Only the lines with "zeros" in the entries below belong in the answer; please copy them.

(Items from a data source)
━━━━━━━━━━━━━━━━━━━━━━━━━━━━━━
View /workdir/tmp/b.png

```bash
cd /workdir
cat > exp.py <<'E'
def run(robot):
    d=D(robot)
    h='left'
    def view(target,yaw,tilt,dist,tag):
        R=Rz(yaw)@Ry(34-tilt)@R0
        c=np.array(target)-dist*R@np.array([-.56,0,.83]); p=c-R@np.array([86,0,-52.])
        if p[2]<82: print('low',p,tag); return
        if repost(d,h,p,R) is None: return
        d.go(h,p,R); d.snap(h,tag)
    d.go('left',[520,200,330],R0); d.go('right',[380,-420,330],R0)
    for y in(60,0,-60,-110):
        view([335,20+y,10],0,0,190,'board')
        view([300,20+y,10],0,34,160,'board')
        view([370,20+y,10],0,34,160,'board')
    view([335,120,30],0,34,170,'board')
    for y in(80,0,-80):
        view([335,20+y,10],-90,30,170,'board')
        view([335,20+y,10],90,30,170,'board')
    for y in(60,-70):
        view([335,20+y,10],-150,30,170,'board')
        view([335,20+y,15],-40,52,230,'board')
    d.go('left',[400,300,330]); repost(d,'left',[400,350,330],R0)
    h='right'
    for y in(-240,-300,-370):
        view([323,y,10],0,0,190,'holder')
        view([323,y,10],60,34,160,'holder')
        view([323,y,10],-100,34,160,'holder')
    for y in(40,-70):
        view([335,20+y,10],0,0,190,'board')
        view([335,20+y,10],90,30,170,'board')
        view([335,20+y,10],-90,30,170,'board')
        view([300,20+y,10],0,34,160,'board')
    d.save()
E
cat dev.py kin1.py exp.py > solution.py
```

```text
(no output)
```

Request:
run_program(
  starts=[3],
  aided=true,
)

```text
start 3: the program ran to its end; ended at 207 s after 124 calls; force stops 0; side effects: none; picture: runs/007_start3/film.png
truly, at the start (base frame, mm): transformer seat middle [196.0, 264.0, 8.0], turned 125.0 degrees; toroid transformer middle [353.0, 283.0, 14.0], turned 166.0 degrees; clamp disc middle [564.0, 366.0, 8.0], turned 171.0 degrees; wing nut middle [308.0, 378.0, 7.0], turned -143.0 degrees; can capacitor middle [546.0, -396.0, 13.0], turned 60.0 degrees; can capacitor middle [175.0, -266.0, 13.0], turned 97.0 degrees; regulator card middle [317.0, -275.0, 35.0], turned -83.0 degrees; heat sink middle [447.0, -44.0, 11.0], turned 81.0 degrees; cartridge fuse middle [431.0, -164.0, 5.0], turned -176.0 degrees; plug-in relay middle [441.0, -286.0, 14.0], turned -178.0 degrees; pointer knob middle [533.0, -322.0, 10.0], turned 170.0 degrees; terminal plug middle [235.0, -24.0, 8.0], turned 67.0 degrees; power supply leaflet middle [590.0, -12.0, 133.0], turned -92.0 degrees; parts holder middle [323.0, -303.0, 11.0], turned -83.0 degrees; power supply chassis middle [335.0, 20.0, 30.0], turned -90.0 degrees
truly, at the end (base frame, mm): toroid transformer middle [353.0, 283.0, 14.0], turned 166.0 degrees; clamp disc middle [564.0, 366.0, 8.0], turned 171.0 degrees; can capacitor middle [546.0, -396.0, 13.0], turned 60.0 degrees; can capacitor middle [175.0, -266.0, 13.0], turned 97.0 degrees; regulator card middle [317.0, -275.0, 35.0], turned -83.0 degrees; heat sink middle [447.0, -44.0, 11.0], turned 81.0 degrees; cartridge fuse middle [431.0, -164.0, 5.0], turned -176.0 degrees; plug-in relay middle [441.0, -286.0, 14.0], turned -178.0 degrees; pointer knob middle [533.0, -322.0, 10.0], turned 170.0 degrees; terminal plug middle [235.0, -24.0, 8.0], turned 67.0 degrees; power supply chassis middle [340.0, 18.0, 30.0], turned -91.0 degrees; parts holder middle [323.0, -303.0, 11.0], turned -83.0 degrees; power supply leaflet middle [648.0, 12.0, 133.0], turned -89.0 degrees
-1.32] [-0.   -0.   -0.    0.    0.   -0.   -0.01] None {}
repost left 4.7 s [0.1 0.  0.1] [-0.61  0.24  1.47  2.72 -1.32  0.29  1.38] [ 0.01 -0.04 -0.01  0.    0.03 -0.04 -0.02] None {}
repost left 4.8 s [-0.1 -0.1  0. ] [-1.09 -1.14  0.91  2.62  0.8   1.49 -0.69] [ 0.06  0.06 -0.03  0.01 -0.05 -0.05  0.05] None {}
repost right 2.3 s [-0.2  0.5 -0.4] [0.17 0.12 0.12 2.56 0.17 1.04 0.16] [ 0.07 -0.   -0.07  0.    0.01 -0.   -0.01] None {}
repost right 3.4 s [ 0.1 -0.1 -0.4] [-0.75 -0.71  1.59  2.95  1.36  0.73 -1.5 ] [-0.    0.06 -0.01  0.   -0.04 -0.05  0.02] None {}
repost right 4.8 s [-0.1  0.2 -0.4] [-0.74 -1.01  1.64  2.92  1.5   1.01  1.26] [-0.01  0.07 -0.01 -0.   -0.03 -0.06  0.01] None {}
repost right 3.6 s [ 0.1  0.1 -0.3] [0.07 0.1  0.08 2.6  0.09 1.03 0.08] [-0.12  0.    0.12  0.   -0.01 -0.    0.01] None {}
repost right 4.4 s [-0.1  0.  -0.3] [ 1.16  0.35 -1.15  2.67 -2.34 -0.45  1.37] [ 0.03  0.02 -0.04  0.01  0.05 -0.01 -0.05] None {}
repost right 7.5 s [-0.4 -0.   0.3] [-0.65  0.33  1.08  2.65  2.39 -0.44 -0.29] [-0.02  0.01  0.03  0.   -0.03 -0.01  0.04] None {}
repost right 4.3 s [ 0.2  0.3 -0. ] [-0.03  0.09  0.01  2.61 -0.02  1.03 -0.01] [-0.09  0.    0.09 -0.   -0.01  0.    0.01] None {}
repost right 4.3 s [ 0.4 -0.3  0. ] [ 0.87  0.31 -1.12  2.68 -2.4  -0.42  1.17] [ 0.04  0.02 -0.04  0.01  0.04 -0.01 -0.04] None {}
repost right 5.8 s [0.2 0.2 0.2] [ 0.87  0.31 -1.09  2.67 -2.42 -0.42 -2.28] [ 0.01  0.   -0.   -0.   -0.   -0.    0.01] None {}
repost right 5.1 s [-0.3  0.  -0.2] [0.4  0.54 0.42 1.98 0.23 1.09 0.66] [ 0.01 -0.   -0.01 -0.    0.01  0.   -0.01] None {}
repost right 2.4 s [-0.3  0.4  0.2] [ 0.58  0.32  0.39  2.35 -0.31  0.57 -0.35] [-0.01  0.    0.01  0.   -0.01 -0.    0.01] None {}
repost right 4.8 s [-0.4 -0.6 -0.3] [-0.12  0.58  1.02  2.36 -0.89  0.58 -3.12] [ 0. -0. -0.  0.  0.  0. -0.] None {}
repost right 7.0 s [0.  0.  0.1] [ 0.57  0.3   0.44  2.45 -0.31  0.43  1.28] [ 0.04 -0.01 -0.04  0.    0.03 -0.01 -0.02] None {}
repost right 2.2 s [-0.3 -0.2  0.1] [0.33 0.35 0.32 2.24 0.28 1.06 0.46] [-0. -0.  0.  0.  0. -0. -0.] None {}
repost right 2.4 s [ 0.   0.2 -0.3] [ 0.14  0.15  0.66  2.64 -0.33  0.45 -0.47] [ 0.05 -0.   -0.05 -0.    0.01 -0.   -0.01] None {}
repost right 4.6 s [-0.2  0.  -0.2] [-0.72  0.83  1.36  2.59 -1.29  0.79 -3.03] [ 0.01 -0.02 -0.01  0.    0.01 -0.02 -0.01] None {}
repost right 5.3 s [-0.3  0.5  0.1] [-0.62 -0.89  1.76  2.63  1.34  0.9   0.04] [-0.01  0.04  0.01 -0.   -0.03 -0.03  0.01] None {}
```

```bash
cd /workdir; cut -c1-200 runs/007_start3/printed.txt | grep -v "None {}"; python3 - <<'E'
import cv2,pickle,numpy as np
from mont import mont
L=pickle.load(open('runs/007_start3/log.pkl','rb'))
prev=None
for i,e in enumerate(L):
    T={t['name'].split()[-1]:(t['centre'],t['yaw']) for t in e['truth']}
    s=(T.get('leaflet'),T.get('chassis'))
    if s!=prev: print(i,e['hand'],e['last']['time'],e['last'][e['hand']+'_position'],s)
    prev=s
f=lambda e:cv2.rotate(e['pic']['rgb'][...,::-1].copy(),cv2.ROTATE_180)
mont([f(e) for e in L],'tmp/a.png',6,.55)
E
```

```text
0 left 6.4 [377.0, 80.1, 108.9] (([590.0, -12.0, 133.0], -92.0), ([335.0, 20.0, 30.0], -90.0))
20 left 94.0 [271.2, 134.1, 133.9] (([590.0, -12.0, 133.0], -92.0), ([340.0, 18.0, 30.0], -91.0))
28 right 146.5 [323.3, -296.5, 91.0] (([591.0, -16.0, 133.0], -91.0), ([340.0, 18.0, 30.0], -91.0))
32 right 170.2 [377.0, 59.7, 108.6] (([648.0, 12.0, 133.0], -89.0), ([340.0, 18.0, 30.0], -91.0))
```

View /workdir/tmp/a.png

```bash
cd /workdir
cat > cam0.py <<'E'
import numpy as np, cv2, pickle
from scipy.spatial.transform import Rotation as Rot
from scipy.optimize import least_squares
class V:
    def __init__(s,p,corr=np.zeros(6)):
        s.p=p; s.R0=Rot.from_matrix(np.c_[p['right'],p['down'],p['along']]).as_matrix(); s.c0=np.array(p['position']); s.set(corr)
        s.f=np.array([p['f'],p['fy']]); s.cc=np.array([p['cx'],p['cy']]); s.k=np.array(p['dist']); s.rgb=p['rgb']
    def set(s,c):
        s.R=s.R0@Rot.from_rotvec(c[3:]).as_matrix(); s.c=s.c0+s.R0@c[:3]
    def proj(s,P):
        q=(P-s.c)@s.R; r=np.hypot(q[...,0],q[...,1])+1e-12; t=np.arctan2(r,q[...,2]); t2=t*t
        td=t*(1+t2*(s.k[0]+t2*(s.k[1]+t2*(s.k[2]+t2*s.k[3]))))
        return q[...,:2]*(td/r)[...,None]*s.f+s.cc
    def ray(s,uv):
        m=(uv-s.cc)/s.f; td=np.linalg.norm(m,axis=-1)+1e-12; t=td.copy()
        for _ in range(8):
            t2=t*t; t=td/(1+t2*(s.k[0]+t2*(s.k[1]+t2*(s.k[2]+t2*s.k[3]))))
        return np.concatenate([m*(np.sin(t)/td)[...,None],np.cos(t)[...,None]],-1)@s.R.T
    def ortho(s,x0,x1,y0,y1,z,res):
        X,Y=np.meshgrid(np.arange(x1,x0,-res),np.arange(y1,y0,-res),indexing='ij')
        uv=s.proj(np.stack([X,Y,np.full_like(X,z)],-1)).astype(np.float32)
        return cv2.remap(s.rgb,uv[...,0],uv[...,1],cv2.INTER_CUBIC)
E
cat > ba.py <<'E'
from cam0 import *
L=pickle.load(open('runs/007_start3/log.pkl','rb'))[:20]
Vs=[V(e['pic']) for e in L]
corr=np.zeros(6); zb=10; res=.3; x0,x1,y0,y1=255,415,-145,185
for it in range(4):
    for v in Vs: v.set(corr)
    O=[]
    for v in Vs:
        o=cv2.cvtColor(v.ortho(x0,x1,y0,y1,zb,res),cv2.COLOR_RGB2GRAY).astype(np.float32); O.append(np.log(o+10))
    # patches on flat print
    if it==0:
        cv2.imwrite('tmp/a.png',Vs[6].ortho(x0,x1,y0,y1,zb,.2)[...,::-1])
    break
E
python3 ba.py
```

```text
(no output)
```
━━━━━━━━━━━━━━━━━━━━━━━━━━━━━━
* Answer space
    def __init__(s,p,corr=np.zeros(6)):
corr=np.zeros(6); zb=10; res=.3; x0,x1,y0,y1=255,415,-145,185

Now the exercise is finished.